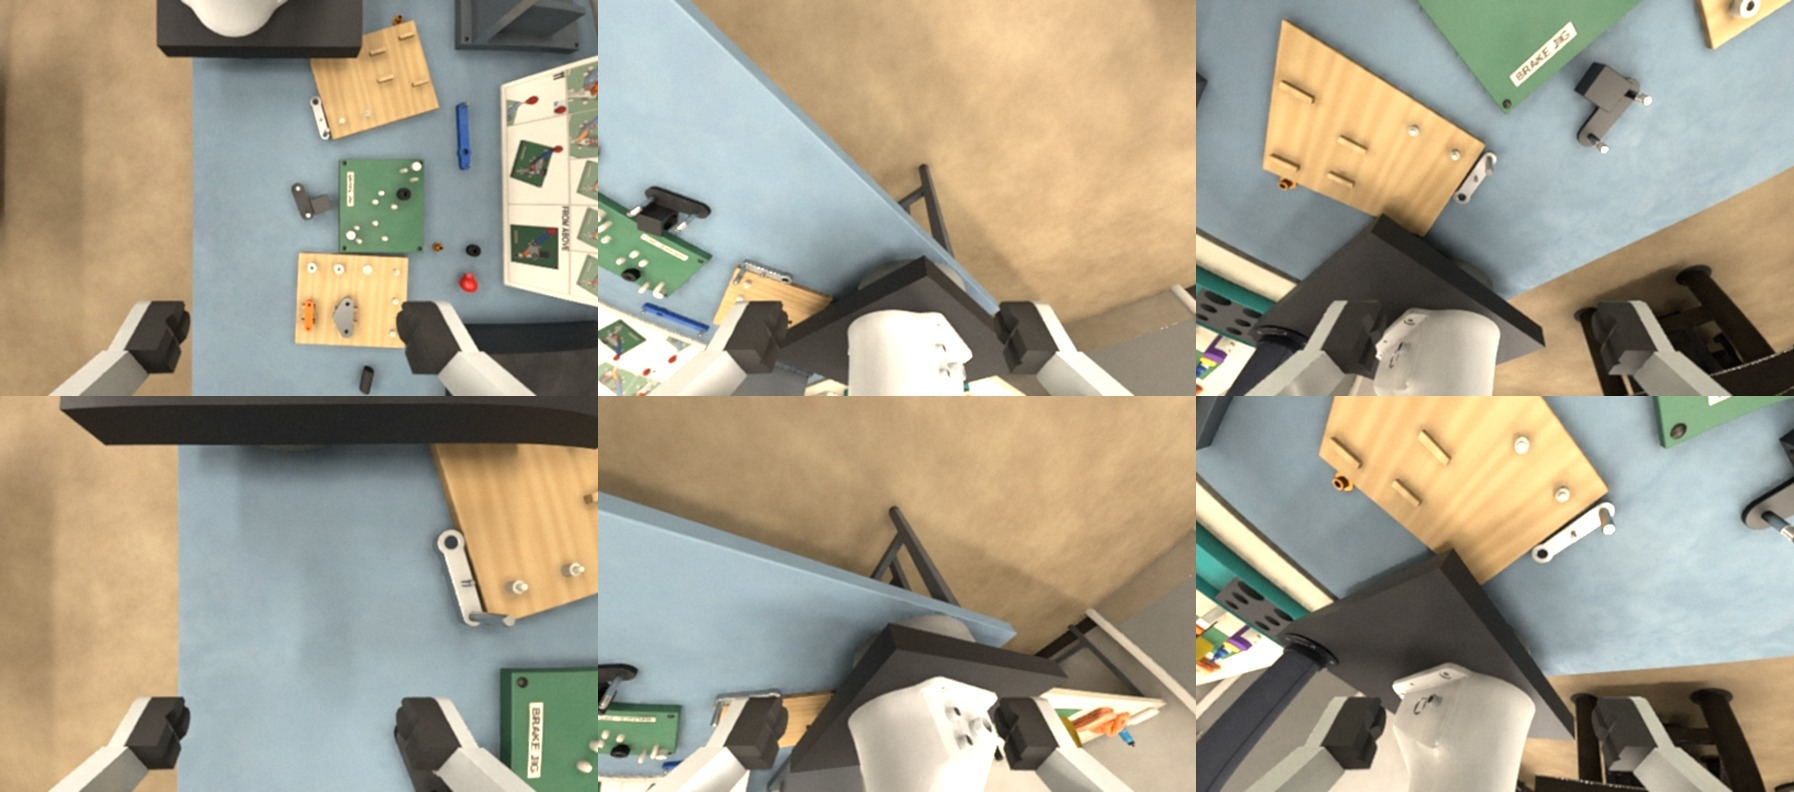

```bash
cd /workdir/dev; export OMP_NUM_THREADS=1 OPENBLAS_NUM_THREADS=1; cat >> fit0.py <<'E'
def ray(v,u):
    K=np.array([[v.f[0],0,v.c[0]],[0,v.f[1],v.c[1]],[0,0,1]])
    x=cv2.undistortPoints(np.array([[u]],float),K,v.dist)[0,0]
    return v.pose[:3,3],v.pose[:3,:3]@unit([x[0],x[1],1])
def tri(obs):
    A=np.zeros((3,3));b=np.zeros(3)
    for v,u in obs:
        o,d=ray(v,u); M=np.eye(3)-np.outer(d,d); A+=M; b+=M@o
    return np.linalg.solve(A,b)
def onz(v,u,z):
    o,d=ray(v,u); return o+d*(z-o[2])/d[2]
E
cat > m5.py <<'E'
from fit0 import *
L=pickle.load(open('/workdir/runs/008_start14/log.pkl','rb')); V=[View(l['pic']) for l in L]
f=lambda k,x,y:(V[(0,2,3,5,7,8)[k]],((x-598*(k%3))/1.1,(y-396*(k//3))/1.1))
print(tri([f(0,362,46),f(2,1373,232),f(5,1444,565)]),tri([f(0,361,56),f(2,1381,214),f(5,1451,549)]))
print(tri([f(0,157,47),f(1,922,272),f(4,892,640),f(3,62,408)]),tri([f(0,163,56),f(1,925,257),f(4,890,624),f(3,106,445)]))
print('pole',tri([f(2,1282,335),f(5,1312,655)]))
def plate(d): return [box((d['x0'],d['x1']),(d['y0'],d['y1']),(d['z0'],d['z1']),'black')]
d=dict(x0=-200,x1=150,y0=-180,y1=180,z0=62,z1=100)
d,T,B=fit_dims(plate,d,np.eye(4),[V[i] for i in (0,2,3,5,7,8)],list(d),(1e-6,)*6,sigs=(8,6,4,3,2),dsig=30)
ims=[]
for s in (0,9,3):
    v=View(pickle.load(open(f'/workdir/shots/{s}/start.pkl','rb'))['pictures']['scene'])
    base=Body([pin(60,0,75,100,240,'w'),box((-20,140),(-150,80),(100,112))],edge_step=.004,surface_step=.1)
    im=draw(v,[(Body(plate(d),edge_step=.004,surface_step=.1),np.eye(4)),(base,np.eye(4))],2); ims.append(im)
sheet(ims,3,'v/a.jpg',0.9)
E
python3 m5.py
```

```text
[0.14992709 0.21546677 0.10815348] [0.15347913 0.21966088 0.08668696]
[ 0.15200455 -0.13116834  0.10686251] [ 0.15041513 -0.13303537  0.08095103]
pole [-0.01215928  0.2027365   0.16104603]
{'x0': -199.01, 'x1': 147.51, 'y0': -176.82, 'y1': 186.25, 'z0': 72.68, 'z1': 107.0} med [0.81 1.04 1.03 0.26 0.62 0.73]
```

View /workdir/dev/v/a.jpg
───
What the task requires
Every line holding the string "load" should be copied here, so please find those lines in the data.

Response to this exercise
L=pickle.load(open('/workdir/runs/008_start14/log.pkl','rb')); V=[View(l['pic']) for l in L]
    v=View(pickle.load(open(f'/workdir/shots/{s}/start.pkl','rb'))['pictures']['scene'])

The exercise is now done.